A glass sided tilting flume with fabricated all stainless steel bed. A working cross-section of 300mm wide by 450mm deep and available in standard working lengths of 5m, 7.5m, 10m, & 15m. Longer lengths are available to special order in increments of 2.5m.
Completely self-contained and comprising the working section, moulded inlet and discharge tanks, a series of sump tanks, a pump, an electronic flow meter, a jacking system and a control console.
The channel section is fully glazed with large clear panels of toughened glass. This is coupled with careful design of the side support profiles to provide excellent visibility and allow flow visualisation of the full working height of the flume.
The glass panels are sealed using a rubber "U" section compressed by an aluminium alloy clamping strip. The flume bed is manufactured to high tolerances and designed with an integral web support frame to give the flume a high degree of rigidity and stability. Rigid dowelled joints are used to connect the sections. The overall strength and rigidity of the design allows excellent stability figures to be achieved and eliminates the need to provide adjusting screws or to perform periodic setting up of the flume to maintain its specification. No underframe or support structure other than jacks is necessary.
Instrument rails are provided along the entire working length of the flume and a continuous scale calibrated in millimetres is provided along the length of one of the rails. Adjustable screws allow the track to be set level and true.
Excellent velocity profiles are achieved in the working section by careful shaping of the inlet tank and by the incorporation of stilling and smoothing devices. Operating water levels are maintained by an overshot tilting weir located in the discharge tank. Both end tanks are made from tough non-corroding GRP.
Water circulation is by a centrifugal pump mounted beneath the flume channel, drawing water from a series of interconnected non-corroding sump tanks mounted on the floor and running alongside the flow channel. All interconnecting pipes and fittings are made of non-corroding materials.
The flow is regulated using a manually adjusted valve. Flow rate is measured using an electro-magnetic flow meter and displayed on a digital readout located on the control console.
The control console is mounted on a pedestal and located in a convenient position for the installation, such that it is easily accessible and the flow rate can be read whilst adjusting the valve. Also located on the console the emergency stop button and the pump controls. An additional emergency stop button is provided on longer flumes.
A computer control and data logging package is also available. See S6MkII-50 & S6MkII-90.

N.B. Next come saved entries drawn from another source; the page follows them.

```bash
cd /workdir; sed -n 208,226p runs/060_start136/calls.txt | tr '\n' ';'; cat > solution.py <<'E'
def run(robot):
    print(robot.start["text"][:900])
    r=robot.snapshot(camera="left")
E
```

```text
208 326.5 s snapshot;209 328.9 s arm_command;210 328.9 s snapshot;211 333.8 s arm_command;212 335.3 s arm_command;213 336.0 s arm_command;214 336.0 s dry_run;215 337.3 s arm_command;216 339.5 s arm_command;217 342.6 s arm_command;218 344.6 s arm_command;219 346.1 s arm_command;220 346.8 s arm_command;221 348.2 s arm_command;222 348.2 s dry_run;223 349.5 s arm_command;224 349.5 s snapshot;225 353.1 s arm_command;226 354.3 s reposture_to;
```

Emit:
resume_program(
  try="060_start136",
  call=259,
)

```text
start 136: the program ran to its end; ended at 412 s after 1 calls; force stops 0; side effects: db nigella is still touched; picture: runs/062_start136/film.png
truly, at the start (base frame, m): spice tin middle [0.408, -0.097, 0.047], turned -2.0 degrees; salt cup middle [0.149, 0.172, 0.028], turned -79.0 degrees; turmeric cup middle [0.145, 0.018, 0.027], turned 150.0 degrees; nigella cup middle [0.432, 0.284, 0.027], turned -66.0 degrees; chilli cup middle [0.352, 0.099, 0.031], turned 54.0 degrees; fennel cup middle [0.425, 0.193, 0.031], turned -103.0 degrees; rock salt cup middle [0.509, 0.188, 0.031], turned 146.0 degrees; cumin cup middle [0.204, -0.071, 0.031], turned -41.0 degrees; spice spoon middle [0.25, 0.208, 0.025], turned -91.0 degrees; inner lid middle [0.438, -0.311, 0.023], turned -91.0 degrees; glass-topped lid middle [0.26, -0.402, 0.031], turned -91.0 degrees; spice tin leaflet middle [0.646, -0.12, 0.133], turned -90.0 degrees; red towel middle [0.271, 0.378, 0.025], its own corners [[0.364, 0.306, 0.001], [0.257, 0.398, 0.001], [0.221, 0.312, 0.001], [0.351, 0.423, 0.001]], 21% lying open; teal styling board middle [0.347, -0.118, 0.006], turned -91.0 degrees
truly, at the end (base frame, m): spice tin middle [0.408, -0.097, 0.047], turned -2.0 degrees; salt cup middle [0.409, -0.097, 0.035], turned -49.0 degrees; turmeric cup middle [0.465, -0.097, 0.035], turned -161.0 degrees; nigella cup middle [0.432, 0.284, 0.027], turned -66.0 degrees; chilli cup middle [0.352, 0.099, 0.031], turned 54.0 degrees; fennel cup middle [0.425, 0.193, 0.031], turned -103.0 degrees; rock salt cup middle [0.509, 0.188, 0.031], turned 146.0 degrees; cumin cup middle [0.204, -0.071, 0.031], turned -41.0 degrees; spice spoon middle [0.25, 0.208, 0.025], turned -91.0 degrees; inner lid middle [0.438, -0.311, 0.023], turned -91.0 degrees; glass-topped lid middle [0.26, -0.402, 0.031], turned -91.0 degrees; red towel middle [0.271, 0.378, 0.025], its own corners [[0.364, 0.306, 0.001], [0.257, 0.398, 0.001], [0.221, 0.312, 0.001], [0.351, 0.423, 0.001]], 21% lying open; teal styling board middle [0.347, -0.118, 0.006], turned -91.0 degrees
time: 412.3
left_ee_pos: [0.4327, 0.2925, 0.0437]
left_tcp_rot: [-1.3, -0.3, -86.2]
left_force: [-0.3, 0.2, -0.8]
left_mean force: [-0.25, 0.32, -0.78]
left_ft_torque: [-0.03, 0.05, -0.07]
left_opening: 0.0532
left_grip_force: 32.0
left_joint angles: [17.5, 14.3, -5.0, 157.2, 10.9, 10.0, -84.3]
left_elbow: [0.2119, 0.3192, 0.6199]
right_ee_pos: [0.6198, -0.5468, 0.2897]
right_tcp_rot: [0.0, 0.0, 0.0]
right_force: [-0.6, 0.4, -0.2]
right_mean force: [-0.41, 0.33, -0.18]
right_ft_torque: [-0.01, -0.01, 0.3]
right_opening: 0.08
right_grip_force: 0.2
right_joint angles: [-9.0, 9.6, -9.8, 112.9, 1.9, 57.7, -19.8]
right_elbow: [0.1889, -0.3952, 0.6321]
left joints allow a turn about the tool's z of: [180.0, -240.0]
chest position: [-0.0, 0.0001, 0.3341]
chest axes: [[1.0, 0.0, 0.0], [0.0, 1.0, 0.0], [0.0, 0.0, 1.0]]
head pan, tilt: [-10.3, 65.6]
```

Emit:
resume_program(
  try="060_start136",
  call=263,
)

The flume is tilted using a jacking system - a single jacking station on 5m flumes. Flumes up to 15m have two or three jacks interconnected by a geared drive. A slope indicator is provided.
Electrical jacking is available as an optional extra, including a control box with up/down inch buttons plus an additional emergency stop button. Electronic limit switches disable the electrical device at the maximum and minimum extent of travel.
Technical Details
Width: 300mm
Depth: 450mm
Length: As ordered (multiples of 2.5m) Note: overall length is 3.25m longer than the working section defined
Walls: Toughened glass
Bed: Exclusively fabricated from stainless steel
End tanks: GRP (Glass Reinforced Plastic)
Sump tanks & pipework: PVC (Polyvinylchloride) & PE (polyethylene)
Pump: Close coupled centrifugal
Flow regulation valve: Hand wheel operated butterfly
+ve slope: 1:40 max (1.4°)
-ve slope: 1:200 max (0.28°)
Flow meter: Electro-magnetic
Maximum flow rate 30 Litres/sec
Bed stability: <1.0mm (typical) at 400mm water depth
Side wall stability: <0.5mm (typical) at 400mm water depth
Experimental Models & Instrumentation
A comprehensive range of experimental models and measuring instruments is available for selection. These provide the basis for a large number of practical experiments in open channel flow including the use and operation of regulating and gauging structures.
Wherever possible non-corroding materials have been used to reduce maintenance time and increase the working life of the models.
S6-20: Plate Weirs - (Stainless steel)
> screw operated adjustable undershot weir
> mounting block, for a range of interchangeable plate weirs that are included in the supply:
- Sharp crested weir (with aeration pipe)
- Rectangular notch weir
- Trapezoidal notch weir
- 90° vee notch weir
- 60° vee notch weir
- Sutro notch weir
(linear proportional weir)
User can fabricate & fit other weir types.
Stable conditions are obtained for the rectangular weir by exposing both upper and lower surfaces of the nappe to atmosphere, air being admitted below and immediately downstream of the weir crest. Vent pipes are utilised to replenish lost air through entrainment with the falling water.
Should air loss occur then a vacuum will be created causing the nappe to adhere to the downstream face of the weir. This condition is associated with an increase in discharge, instability of flow behaviour and is incompatible with accurate flow measurement.
V notch, Sutro and Rectangular plate weirs.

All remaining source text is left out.